Stone Katie L, Ewing Susan K, Lui Li-Yung, Ensrud Kristine E, Ancoli-Israel Sonia, Bauer Douglas C, Cauley Jane A, Hillier Teresa A, Cummings Steven R
Research Institute, California Pacific Medical Center, San Francisco, 94107, USA.
J Am Geriatr Soc. 2006 Aug;54(8):1177-83. doi: 10.1111/j.1532-5415.2006.00818.x.
To test the association between self-reported sleep and nap habits and risk of falls and fractures in a large cohort of older women.
Study of Osteoporotic Fractures prospective cohort study.
Clinical centers in Baltimore, Maryland; Minneapolis, Minnesota; Portland, Oregon; and the Monongahela Valley, near Pittsburgh, Pennsylvania.
Eight thousand one hundred one community-dwelling Caucasian women aged 69 and older (mean 77.0).
Sleep and nap habits were assessed using a questionnaire at the fourth clinic visit (1993/94). Fall frequency during the subsequent year was ascertained using tri-annual questionnaire. Incident hip and nonspinal fractures during 6 years of follow-up were confirmed using radiographic reports.

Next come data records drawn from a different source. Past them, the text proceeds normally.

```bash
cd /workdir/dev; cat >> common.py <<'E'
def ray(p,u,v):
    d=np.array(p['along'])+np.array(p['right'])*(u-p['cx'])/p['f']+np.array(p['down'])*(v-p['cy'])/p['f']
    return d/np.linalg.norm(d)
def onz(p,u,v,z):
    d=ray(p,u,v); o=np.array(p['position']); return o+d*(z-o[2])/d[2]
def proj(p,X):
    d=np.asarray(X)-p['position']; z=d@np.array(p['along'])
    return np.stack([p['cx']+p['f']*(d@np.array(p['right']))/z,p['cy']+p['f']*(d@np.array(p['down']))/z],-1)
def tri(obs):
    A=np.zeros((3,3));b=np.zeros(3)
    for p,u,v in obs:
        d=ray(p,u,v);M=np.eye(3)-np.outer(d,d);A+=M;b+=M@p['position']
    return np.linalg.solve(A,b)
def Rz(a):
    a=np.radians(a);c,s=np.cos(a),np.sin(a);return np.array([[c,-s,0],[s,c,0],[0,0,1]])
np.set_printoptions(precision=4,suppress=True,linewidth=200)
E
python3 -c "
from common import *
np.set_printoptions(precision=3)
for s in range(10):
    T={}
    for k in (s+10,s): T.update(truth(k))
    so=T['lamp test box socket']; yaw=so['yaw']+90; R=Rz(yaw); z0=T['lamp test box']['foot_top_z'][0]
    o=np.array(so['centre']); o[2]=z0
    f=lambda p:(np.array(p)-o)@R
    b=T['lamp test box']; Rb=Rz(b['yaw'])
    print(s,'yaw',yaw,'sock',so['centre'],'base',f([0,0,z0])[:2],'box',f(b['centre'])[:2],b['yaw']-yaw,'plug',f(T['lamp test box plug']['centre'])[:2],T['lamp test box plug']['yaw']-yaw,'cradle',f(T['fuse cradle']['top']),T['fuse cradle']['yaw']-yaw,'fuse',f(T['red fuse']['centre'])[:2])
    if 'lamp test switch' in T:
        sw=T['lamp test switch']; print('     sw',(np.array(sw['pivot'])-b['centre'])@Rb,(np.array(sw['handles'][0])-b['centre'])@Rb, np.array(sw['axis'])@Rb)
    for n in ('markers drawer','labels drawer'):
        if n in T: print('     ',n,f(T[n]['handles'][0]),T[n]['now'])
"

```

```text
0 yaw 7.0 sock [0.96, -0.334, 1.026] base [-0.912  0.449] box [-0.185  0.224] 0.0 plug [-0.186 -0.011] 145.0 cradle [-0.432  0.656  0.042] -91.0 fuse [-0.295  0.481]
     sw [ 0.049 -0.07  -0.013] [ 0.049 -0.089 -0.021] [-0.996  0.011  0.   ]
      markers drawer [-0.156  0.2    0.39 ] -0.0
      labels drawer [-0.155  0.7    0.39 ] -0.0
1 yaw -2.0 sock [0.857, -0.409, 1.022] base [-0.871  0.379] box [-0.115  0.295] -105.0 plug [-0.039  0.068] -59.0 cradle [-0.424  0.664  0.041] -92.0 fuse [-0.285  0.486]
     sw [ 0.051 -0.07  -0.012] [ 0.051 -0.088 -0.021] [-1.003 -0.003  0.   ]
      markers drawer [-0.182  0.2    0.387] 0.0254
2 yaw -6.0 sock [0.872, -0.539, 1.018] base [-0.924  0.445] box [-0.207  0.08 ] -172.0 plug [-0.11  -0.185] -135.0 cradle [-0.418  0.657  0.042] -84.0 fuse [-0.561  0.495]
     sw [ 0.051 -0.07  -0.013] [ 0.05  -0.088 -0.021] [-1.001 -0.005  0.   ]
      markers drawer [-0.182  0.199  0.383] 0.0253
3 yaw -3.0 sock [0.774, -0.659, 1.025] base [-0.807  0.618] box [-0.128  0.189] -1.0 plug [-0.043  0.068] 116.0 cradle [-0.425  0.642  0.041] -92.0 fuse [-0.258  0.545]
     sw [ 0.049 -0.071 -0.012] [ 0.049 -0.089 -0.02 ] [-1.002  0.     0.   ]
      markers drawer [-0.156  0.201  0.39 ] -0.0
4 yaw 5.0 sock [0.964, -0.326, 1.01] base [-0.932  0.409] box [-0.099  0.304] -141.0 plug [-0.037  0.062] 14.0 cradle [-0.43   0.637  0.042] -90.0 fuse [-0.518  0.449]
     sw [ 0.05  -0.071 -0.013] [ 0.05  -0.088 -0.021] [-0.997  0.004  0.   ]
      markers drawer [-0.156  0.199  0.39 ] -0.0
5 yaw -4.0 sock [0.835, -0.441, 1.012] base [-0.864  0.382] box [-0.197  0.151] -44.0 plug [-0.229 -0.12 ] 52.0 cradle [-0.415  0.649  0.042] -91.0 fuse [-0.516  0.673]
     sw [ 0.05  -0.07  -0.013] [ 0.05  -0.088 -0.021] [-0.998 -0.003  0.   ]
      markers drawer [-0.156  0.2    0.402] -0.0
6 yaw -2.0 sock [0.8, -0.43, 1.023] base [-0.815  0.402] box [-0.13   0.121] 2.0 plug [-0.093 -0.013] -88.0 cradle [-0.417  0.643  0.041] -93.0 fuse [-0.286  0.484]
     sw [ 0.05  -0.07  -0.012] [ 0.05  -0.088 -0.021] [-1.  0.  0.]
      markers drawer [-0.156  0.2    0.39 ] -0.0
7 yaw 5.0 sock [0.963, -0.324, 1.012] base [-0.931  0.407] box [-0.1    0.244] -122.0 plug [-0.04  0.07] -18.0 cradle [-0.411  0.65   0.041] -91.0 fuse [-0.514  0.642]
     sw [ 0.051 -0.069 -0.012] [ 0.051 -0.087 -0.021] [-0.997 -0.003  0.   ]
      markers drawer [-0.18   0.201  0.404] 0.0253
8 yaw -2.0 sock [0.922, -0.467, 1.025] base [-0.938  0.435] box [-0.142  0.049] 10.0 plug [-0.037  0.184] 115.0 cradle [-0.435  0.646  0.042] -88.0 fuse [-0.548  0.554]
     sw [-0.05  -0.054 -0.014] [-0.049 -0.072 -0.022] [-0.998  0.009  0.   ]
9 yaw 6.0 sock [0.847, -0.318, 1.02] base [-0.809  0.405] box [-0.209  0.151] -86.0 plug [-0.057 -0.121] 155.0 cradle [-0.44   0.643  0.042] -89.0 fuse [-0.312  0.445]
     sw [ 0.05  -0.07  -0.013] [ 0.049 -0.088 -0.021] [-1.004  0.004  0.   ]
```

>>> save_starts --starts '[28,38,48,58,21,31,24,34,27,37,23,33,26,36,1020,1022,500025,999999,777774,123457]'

Five hundred fifty-three women suffered hip fractures, and 1,938 suffered nonspinal fractures. In multivariate models, women who reported napping daily had significantly higher odds of suffering two or more falls during the subsequent year (odds ratio=1.32, 95% confidence interval (CI)=1.03-1.69) and were more likely to suffer a hip fracture (hazard ratio (HR)=1.33, 95% CI=0.99-1.78) than women who did not nap daily. Those sleeping at least 10 hours per 24 hours had a higher risk of nonspinal fracture than (HR=1.26, 95% CI=1.00-1.58) and a similar but nonsignificant increased risk of hip fracture to (HR=1.43, 95% CI=0.95-2.15) those who reported sleeping between 8 and 9 hours.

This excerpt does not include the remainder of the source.